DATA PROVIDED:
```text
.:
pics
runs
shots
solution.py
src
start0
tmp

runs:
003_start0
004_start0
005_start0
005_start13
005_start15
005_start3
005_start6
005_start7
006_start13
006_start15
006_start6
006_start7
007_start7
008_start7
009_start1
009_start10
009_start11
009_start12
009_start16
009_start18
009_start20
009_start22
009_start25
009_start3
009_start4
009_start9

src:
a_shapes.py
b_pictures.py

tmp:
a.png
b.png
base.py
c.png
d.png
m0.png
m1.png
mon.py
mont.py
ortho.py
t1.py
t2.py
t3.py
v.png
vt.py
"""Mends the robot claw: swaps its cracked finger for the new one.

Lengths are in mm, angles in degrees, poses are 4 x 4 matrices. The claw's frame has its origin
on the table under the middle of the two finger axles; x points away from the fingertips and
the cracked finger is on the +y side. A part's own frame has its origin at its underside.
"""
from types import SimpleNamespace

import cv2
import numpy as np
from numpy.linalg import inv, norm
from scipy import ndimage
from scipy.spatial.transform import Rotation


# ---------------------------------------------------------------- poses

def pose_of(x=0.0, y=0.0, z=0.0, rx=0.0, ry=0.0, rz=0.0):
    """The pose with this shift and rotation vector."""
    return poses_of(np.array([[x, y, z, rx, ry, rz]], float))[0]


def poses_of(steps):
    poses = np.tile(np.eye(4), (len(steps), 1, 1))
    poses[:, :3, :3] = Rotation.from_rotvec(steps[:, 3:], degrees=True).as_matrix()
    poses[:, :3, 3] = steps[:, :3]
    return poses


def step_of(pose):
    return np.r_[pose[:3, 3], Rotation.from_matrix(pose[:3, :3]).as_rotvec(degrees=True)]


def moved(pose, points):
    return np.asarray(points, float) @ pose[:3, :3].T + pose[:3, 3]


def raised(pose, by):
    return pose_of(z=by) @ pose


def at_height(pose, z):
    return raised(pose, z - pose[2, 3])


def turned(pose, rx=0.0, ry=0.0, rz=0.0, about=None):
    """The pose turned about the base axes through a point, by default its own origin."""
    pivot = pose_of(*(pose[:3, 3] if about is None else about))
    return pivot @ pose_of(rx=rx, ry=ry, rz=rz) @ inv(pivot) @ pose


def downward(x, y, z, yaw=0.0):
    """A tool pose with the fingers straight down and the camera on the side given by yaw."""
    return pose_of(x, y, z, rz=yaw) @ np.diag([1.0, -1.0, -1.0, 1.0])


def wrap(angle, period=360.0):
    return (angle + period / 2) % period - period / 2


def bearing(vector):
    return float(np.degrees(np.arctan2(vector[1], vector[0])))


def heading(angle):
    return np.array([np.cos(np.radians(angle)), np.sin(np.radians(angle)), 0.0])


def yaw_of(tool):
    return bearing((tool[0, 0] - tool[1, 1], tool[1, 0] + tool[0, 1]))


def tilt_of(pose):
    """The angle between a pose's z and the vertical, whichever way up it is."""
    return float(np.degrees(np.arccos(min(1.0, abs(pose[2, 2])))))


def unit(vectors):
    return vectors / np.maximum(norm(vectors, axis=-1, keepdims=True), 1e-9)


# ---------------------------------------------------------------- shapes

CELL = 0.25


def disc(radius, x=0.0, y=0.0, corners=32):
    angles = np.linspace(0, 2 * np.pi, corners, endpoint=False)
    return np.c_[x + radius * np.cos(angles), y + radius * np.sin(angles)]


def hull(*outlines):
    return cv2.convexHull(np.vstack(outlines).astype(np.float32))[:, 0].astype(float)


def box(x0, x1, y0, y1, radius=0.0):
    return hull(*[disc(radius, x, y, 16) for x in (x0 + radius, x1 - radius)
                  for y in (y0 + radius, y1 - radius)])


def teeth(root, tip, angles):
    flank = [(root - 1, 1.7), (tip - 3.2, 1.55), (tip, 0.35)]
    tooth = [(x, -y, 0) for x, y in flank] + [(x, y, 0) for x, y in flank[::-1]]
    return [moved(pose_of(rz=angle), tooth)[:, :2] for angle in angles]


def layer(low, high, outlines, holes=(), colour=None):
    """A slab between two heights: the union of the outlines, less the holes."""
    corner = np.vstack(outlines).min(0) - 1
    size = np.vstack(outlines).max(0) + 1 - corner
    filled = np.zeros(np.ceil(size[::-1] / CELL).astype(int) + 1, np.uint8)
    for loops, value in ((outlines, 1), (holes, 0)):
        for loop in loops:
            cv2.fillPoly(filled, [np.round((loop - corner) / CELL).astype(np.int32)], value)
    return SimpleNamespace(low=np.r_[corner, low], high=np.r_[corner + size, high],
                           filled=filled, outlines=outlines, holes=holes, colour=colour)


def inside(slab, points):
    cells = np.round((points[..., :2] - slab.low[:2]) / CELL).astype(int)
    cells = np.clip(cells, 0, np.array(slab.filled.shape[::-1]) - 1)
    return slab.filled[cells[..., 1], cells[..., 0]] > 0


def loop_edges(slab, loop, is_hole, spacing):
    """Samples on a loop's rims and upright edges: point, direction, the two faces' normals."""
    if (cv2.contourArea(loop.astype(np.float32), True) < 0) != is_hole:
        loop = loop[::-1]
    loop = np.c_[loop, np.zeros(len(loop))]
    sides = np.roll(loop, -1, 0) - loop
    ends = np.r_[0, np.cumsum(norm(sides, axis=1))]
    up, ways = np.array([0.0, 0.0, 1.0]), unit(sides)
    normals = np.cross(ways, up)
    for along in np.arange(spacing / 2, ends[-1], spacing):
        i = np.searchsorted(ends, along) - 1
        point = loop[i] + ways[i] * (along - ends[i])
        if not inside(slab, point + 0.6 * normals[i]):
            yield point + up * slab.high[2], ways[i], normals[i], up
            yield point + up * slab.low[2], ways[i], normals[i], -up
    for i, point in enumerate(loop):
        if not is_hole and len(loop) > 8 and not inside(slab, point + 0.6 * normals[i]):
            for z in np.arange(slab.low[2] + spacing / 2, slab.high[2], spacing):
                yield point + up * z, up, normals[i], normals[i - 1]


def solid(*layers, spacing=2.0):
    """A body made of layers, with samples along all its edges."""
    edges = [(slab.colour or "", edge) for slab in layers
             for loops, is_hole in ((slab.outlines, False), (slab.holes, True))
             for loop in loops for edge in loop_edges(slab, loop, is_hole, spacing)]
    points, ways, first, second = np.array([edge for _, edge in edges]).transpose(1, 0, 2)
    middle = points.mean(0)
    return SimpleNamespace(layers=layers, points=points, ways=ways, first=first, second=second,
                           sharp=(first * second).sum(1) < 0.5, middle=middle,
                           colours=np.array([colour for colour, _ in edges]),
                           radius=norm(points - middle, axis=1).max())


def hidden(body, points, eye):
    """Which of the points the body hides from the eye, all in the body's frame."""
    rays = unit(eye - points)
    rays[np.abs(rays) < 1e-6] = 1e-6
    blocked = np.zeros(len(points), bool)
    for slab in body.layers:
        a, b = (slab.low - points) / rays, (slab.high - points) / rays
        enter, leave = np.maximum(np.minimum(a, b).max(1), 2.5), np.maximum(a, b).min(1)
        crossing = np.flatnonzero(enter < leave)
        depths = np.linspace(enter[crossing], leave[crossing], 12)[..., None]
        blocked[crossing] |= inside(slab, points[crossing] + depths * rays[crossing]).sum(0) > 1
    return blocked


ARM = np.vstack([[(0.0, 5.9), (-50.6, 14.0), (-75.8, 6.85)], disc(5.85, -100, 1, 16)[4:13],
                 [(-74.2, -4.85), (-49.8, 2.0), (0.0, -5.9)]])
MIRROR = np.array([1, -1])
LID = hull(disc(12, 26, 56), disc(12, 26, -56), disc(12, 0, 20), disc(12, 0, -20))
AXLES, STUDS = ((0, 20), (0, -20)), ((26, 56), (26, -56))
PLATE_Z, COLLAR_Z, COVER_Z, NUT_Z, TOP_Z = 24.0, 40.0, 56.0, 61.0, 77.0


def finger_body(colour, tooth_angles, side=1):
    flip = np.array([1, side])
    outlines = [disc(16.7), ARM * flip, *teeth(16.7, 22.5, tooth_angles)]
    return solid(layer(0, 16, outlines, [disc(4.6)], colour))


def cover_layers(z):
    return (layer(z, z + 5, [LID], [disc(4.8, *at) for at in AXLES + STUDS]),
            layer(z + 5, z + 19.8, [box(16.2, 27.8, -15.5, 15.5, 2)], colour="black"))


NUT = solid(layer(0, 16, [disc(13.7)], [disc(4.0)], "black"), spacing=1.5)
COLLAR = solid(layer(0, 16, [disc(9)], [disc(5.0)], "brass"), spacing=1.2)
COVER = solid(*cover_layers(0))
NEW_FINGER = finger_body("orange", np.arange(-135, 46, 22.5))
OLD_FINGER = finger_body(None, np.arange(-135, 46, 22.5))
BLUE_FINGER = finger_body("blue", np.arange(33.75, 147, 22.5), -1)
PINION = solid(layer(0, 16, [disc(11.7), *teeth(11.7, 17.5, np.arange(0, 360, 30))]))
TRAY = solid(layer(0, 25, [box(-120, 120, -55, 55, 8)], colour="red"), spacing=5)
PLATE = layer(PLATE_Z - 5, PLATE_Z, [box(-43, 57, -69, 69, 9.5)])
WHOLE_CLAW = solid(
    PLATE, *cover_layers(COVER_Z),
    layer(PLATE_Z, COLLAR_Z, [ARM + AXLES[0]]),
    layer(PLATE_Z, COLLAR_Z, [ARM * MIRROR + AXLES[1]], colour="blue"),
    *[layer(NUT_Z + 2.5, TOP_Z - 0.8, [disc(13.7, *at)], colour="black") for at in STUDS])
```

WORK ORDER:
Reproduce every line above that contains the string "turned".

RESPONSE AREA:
def turned(pose, rx=0.0, ry=0.0, rz=0.0, about=None):
    """The pose turned about the base axes through a point, by default its own origin."""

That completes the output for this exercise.